Patapoutian is no longer studying how Piezo informs us about the outside world. Instead, he has turned inward to examine the flow of signals that travel from within the body to the brain. His research is part of a major new effort to map this sixth, internal sense, which is known as interoception.

Scientists are discovering that interoception supplies the brain with a remarkably rich picture of what is happening throughout the body - a picture that is mostly hidden from our consciousness. This inner sense shapes our emotions, our behaviour, our decisions and even the way we feel sick with a cold. And a growing amount of research suggests that many psychiatric conditions, ranging from anxiety disorders to depression, might be caused in part by errors in our perception of our internal environment.
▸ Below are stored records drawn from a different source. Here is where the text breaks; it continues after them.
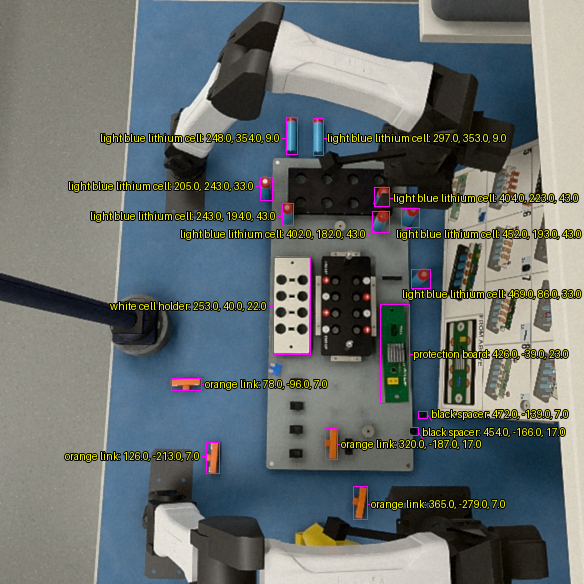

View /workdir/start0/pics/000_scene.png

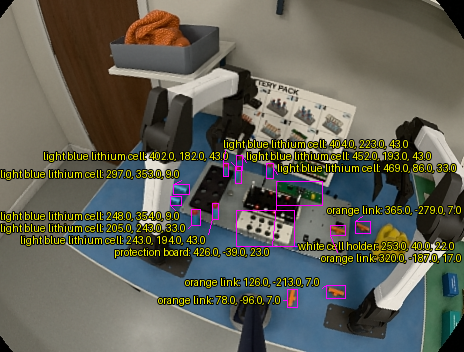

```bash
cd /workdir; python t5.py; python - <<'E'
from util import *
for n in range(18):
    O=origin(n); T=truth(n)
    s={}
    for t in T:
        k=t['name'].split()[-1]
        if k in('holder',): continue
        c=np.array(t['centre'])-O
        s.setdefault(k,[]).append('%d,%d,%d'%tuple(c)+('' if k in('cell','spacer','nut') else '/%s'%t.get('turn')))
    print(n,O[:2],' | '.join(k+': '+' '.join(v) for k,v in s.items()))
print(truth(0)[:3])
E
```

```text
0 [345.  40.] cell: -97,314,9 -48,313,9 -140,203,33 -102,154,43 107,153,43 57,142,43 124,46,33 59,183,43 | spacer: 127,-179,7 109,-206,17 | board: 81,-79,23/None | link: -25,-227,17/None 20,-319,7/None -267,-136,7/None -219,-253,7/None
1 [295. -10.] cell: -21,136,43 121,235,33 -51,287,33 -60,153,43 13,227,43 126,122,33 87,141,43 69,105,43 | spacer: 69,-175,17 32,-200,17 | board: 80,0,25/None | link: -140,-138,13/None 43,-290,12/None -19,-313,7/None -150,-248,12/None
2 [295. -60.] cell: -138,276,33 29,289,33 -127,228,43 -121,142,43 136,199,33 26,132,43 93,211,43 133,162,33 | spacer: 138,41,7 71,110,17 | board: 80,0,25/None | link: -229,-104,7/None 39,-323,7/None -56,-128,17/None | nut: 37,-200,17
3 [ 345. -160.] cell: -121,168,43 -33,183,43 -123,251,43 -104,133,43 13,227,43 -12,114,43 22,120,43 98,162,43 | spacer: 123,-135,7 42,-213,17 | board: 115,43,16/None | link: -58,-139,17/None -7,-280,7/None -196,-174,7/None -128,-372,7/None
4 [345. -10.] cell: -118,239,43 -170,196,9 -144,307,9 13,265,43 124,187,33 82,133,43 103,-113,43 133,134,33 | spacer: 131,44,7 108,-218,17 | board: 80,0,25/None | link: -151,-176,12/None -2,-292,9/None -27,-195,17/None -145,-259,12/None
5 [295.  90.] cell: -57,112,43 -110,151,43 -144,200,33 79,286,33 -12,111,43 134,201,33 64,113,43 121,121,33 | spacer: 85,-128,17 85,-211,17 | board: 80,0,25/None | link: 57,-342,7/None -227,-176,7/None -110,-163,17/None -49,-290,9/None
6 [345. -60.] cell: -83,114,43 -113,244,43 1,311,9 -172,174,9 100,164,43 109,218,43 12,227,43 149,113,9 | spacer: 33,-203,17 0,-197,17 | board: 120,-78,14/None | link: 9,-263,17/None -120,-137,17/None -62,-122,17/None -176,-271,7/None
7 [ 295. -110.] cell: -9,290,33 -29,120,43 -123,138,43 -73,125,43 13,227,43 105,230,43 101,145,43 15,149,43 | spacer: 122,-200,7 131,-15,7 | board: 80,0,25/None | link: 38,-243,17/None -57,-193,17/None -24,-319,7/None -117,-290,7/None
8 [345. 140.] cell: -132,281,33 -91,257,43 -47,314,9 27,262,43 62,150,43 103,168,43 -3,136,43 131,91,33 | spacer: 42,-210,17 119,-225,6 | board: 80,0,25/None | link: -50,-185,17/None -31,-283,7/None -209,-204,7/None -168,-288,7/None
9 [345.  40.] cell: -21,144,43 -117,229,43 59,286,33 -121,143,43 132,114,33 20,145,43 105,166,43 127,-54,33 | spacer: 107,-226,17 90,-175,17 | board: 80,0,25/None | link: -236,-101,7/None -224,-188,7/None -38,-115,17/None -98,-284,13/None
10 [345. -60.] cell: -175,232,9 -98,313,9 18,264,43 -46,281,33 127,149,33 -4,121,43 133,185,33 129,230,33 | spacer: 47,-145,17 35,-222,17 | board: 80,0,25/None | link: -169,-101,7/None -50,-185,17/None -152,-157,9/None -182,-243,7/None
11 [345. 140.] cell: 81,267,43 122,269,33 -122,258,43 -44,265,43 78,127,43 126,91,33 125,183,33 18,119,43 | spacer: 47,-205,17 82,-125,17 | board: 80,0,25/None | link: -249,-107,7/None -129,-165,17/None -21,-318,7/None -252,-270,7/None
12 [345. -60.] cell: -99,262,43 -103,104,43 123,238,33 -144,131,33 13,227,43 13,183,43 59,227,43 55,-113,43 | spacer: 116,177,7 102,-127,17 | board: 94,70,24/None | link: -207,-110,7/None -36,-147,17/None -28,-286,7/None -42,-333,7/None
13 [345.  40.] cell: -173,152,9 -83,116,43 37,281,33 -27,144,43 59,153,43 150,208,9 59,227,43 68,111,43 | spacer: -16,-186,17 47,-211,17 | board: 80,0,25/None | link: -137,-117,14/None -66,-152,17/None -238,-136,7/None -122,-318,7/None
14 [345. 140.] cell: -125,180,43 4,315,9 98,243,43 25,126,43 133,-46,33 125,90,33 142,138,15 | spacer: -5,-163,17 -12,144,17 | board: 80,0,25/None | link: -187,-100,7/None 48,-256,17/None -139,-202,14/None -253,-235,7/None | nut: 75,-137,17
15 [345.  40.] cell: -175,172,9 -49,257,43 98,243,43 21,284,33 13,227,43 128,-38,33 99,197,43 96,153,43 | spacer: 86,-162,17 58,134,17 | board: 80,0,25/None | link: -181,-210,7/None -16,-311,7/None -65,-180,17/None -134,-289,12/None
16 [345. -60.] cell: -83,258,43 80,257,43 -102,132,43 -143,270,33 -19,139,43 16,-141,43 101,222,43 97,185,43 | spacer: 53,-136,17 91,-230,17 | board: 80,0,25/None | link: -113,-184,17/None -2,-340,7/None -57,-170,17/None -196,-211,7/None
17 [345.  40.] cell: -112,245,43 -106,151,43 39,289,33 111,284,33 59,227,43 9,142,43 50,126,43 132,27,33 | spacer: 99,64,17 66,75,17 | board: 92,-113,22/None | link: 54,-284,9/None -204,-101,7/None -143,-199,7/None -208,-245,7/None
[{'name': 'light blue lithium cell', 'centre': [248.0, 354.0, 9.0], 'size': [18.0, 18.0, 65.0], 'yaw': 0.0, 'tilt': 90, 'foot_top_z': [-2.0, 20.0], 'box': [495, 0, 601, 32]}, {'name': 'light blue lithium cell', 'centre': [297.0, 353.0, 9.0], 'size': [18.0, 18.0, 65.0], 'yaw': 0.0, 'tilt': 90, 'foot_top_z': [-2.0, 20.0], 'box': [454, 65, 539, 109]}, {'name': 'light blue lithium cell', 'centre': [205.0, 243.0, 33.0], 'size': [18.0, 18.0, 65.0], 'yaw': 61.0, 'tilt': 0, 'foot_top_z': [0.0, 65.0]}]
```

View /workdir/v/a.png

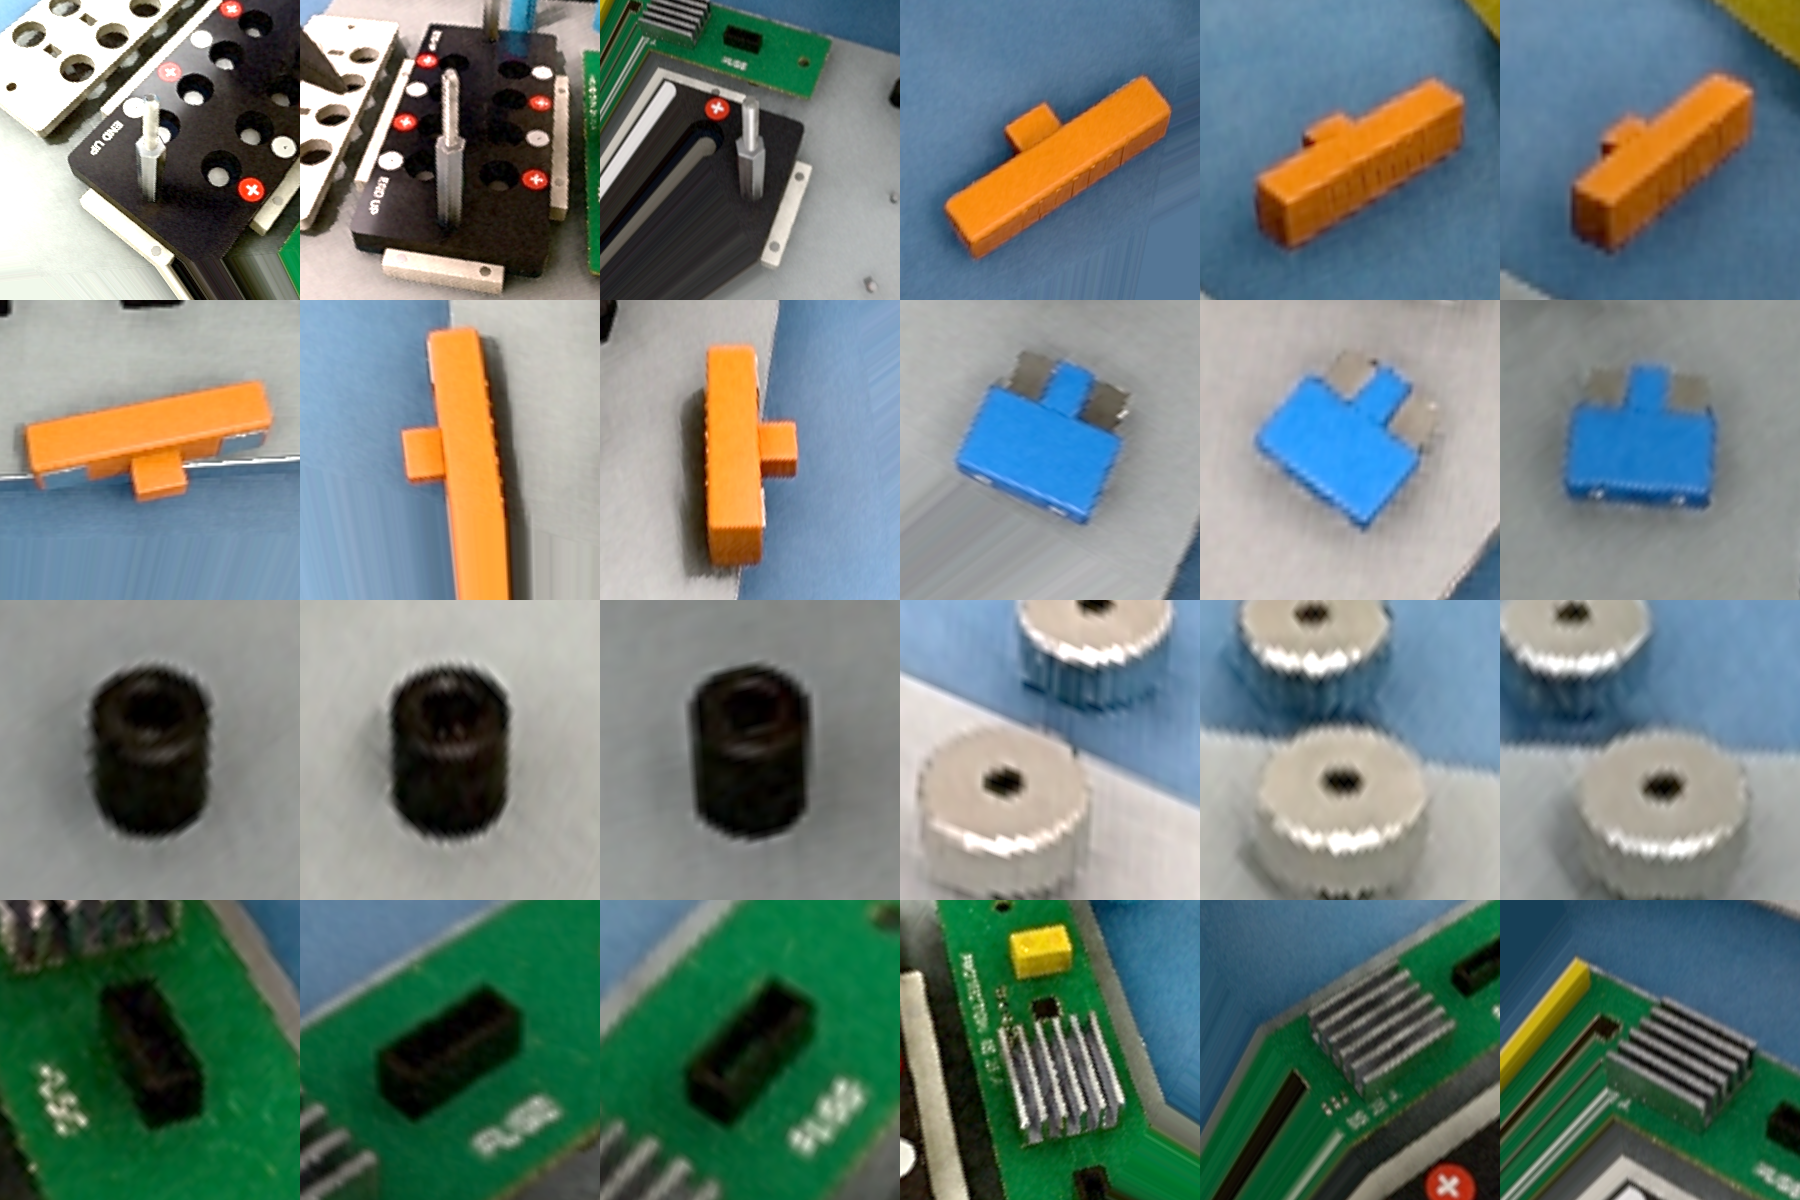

Someday it may become possible to treat those conditions by retuning a person's internal sense. But first, Patapoutian said, scientists need a firm understanding of how interoception works.

“We've taken our body for granted,” he said.

Everyone has a basic awareness of interoception, whether it's a feeling of your heart racing, your bladder filling or butterflies fluttering in your stomach. And neuroscientists have long recognised interoception as one function of the nervous system.